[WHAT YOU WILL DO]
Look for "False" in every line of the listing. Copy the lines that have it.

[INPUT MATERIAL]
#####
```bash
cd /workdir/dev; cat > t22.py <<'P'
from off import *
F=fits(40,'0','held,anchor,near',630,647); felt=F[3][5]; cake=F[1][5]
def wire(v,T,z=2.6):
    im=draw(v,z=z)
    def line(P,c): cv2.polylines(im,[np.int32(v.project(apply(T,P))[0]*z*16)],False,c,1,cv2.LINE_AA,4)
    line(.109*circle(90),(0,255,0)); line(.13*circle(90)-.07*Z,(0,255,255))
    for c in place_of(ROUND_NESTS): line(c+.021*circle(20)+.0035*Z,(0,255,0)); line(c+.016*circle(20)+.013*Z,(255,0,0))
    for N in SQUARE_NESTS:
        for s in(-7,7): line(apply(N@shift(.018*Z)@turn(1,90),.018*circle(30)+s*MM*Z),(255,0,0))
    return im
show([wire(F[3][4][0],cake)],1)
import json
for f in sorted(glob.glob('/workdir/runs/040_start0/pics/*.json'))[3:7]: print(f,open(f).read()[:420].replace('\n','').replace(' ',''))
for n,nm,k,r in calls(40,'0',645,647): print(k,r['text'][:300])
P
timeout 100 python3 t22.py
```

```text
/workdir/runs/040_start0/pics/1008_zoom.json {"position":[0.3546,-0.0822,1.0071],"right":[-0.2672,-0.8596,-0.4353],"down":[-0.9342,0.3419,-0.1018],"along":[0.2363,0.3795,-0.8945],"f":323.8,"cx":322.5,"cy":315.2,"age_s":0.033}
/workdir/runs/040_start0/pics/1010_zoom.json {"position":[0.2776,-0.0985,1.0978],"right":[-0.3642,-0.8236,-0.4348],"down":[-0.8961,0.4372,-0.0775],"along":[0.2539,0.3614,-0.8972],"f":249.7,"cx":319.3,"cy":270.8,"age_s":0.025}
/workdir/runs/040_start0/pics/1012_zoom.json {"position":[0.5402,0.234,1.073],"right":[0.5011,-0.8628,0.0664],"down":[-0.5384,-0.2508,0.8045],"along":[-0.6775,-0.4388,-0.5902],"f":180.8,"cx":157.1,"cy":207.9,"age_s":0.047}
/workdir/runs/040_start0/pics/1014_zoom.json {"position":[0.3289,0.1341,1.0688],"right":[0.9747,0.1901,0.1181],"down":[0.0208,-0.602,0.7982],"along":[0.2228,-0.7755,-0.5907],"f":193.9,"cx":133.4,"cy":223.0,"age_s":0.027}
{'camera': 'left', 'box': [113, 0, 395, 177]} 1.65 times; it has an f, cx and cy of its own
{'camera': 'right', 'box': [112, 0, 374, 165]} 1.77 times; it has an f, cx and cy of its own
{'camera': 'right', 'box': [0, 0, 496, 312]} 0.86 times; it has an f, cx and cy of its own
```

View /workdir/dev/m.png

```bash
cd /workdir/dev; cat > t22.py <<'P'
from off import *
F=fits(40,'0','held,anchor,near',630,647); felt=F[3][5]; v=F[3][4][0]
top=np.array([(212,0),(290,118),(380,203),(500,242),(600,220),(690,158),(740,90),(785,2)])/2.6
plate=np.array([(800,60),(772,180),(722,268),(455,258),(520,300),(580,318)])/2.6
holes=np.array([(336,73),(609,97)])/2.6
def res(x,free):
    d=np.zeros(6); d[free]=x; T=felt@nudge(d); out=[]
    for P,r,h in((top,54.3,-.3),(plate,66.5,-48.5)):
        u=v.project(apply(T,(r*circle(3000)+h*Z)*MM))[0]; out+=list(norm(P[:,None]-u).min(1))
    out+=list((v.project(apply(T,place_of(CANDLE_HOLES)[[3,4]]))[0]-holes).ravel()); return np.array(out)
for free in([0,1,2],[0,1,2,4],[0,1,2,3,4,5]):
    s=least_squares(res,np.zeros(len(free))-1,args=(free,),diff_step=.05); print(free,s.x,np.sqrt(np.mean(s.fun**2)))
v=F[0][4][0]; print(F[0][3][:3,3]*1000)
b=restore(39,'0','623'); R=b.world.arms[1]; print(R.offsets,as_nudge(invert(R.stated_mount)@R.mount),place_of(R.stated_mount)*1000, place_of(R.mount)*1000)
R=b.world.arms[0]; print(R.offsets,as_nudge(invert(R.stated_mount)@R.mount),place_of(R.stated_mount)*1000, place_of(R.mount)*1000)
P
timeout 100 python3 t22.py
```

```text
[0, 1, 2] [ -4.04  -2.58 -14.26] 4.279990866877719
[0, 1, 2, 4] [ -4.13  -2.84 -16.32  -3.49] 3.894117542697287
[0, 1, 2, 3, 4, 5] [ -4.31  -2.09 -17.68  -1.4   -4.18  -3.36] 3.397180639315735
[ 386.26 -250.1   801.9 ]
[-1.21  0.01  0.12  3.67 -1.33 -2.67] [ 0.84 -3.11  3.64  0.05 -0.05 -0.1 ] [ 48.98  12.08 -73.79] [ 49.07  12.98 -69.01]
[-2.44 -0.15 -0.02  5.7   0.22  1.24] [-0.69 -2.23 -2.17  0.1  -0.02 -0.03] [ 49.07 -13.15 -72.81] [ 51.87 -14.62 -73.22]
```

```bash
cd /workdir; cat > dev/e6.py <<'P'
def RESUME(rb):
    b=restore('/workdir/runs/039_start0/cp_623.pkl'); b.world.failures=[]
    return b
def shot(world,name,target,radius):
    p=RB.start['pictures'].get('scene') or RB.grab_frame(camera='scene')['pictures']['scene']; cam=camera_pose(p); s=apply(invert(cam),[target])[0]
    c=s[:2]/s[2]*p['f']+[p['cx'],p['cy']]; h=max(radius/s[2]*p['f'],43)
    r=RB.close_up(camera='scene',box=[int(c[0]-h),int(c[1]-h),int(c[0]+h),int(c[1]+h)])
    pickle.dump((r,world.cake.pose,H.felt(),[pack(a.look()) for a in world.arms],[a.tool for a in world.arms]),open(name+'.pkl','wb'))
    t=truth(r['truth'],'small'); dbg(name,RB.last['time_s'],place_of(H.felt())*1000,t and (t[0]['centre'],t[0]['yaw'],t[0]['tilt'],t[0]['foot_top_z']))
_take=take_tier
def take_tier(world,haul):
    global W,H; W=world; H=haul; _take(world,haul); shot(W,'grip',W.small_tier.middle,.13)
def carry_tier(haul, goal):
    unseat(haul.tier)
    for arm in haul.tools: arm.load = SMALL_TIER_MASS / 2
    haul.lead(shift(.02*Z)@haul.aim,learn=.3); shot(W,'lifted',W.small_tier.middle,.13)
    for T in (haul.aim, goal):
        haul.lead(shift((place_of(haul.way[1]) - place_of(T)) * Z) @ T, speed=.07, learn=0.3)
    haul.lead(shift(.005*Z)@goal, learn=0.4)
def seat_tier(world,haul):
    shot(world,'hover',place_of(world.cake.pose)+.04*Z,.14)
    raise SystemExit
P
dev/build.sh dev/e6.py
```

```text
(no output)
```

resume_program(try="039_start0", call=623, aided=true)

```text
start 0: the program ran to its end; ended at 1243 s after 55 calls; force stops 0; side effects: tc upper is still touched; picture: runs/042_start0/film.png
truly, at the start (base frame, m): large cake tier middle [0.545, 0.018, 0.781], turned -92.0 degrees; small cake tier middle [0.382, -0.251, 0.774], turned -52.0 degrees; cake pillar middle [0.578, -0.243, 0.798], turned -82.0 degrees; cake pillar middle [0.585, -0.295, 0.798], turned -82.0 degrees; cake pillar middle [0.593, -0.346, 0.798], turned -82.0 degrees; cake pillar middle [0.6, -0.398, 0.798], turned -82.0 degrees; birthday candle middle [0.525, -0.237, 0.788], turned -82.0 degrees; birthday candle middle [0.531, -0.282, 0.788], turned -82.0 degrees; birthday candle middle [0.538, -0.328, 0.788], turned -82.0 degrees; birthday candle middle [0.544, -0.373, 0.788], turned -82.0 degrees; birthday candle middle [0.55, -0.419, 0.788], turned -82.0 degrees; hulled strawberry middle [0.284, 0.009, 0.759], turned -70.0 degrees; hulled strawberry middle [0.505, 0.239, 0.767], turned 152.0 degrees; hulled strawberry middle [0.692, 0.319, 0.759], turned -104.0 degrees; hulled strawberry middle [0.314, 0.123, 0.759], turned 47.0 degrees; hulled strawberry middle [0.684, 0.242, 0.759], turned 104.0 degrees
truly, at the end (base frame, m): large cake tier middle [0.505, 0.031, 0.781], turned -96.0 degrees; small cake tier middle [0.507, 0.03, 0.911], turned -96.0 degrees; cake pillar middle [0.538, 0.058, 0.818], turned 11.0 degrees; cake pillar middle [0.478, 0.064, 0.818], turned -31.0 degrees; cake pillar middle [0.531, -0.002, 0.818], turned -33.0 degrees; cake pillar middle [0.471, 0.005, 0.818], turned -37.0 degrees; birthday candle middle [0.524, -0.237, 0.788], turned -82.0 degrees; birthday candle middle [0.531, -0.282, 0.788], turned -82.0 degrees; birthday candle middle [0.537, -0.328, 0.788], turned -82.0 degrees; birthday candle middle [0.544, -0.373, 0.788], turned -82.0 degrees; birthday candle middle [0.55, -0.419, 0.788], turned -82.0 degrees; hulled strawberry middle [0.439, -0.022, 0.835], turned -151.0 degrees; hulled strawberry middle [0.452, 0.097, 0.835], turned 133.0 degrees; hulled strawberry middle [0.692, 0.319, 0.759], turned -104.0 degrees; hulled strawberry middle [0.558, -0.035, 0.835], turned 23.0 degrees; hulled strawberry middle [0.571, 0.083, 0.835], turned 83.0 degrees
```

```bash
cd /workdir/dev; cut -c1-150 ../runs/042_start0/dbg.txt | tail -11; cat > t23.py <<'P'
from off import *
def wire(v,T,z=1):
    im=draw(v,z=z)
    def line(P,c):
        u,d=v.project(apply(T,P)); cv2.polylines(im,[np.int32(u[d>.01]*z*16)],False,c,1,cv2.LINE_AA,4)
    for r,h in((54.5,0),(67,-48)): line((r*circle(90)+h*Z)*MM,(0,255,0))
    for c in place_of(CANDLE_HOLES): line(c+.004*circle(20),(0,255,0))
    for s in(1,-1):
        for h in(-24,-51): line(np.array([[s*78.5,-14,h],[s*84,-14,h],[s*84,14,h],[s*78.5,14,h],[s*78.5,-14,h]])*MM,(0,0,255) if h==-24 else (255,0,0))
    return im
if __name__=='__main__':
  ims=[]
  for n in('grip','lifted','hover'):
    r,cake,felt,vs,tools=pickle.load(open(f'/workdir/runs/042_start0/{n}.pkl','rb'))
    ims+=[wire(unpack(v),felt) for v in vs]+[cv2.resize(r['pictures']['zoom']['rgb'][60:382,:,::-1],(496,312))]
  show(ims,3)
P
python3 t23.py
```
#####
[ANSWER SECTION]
    def line(P,c): cv2.polylines(im,[np.int32(v.project(apply(T,P))[0]*z*16)],False,c,1,cv2.LINE_AA,4)
        u,d=v.project(apply(T,P)); cv2.polylines(im,[np.int32(u[d>.01]*z*16)],False,c,1,cv2.LINE_AA,4)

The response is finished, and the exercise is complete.